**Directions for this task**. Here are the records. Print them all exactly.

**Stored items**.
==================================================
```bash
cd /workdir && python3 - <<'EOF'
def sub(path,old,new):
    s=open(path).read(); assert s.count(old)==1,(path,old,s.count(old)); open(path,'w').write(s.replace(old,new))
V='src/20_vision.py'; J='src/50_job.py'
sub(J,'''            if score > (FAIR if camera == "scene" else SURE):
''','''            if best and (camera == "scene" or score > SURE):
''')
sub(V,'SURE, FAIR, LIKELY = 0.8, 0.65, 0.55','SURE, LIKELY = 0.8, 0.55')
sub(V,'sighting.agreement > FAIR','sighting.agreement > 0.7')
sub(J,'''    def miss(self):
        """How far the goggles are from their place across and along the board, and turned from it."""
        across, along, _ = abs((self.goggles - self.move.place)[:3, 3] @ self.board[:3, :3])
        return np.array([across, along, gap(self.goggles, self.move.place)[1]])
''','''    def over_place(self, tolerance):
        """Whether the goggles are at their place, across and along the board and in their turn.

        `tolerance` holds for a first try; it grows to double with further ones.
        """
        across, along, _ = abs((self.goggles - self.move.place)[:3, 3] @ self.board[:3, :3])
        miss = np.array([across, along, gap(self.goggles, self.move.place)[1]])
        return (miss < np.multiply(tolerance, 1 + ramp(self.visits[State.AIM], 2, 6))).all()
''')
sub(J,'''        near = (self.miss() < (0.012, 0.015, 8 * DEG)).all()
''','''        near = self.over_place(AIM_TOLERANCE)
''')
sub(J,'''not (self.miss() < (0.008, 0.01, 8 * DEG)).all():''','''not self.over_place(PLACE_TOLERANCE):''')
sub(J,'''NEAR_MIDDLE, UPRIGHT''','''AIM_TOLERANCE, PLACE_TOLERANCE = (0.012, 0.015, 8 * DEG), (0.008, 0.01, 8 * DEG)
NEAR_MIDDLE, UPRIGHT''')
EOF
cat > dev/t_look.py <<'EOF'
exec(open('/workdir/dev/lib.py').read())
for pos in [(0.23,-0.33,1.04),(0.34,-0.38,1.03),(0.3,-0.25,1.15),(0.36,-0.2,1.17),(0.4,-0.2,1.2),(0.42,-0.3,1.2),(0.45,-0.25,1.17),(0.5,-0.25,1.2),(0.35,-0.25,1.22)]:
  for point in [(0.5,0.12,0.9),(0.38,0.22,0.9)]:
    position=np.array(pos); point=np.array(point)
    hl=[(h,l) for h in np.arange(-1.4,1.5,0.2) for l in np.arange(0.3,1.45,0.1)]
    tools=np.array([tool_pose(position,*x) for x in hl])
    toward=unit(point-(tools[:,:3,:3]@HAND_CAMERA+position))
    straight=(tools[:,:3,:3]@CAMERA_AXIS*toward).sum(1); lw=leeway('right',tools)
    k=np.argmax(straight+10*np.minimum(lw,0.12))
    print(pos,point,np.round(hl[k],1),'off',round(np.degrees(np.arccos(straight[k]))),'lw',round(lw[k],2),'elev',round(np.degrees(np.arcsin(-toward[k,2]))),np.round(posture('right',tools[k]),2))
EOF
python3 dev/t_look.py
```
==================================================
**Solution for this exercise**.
```bash
cd /workdir && python3 - <<'EOF'
def sub(path,old,new):
    s=open(path).read(); assert s.count(old)==1,(path,old,s.count(old)); open(path,'w').write(s.replace(old,new))
V='src/20_vision.py'; J='src/50_job.py'
sub(J,'''            if score > (FAIR if camera == "scene" else SURE):
''','''            if best and (camera == "scene" or score > SURE):
''')
sub(V,'SURE, FAIR, LIKELY = 0.8, 0.65, 0.55','SURE, LIKELY = 0.8, 0.55')
sub(V,'sighting.agreement > FAIR','sighting.agreement > 0.7')
sub(J,'''    def miss(self):
        """How far the goggles are from their place across and along the board, and turned from it."""
        across, along, _ = abs((self.goggles - self.move.place)[:3, 3] @ self.board[:3, :3])
        return np.array([across, along, gap(self.goggles, self.move.place)[1]])
''','''    def over_place(self, tolerance):
        """Whether the goggles are at their place, across and along the board and in their turn.

        `tolerance` holds for a first try; it grows to double with further ones.
        """
        across, along, _ = abs((self.goggles - self.move.place)[:3, 3] @ self.board[:3, :3])
        miss = np.array([across, along, gap(self.goggles, self.move.place)[1]])
        return (miss < np.multiply(tolerance, 1 + ramp(self.visits[State.AIM], 2, 6))).all()
''')
sub(J,'''        near = (self.miss() < (0.012, 0.015, 8 * DEG)).all()
''','''        near = self.over_place(AIM_TOLERANCE)
''')
sub(J,'''not (self.miss() < (0.008, 0.01, 8 * DEG)).all():''','''not self.over_place(PLACE_TOLERANCE):''')
sub(J,'''NEAR_MIDDLE, UPRIGHT''','''AIM_TOLERANCE, PLACE_TOLERANCE = (0.012, 0.015, 8 * DEG), (0.008, 0.01, 8 * DEG)
NEAR_MIDDLE, UPRIGHT''')
EOF
cat > dev/t_look.py <<'EOF'
exec(open('/workdir/dev/lib.py').read())
for pos in [(0.23,-0.33,1.04),(0.34,-0.38,1.03),(0.3,-0.25,1.15),(0.36,-0.2,1.17),(0.4,-0.2,1.2),(0.42,-0.3,1.2),(0.45,-0.25,1.17),(0.5,-0.25,1.2),(0.35,-0.25,1.22)]:
  for point in [(0.5,0.12,0.9),(0.38,0.22,0.9)]:
    position=np.array(pos); point=np.array(point)
    hl=[(h,l) for h in np.arange(-1.4,1.5,0.2) for l in np.arange(0.3,1.45,0.1)]
    tools=np.array([tool_pose(position,*x) for x in hl])
    toward=unit(point-(tools[:,:3,:3]@HAND_CAMERA+position))
    straight=(tools[:,:3,:3]@CAMERA_AXIS*toward).sum(1); lw=leeway('right',tools)
    k=np.argmax(straight+10*np.minimum(lw,0.12))
    print(pos,point,np.round(hl[k],1),'off',round(np.degrees(np.arccos(straight[k]))),'lw',round(lw[k],2),'elev',round(np.degrees(np.arcsin(-toward[k,2]))),np.round(posture('right',tools[k]),2))
EOF
python3 dev/t_look.py
```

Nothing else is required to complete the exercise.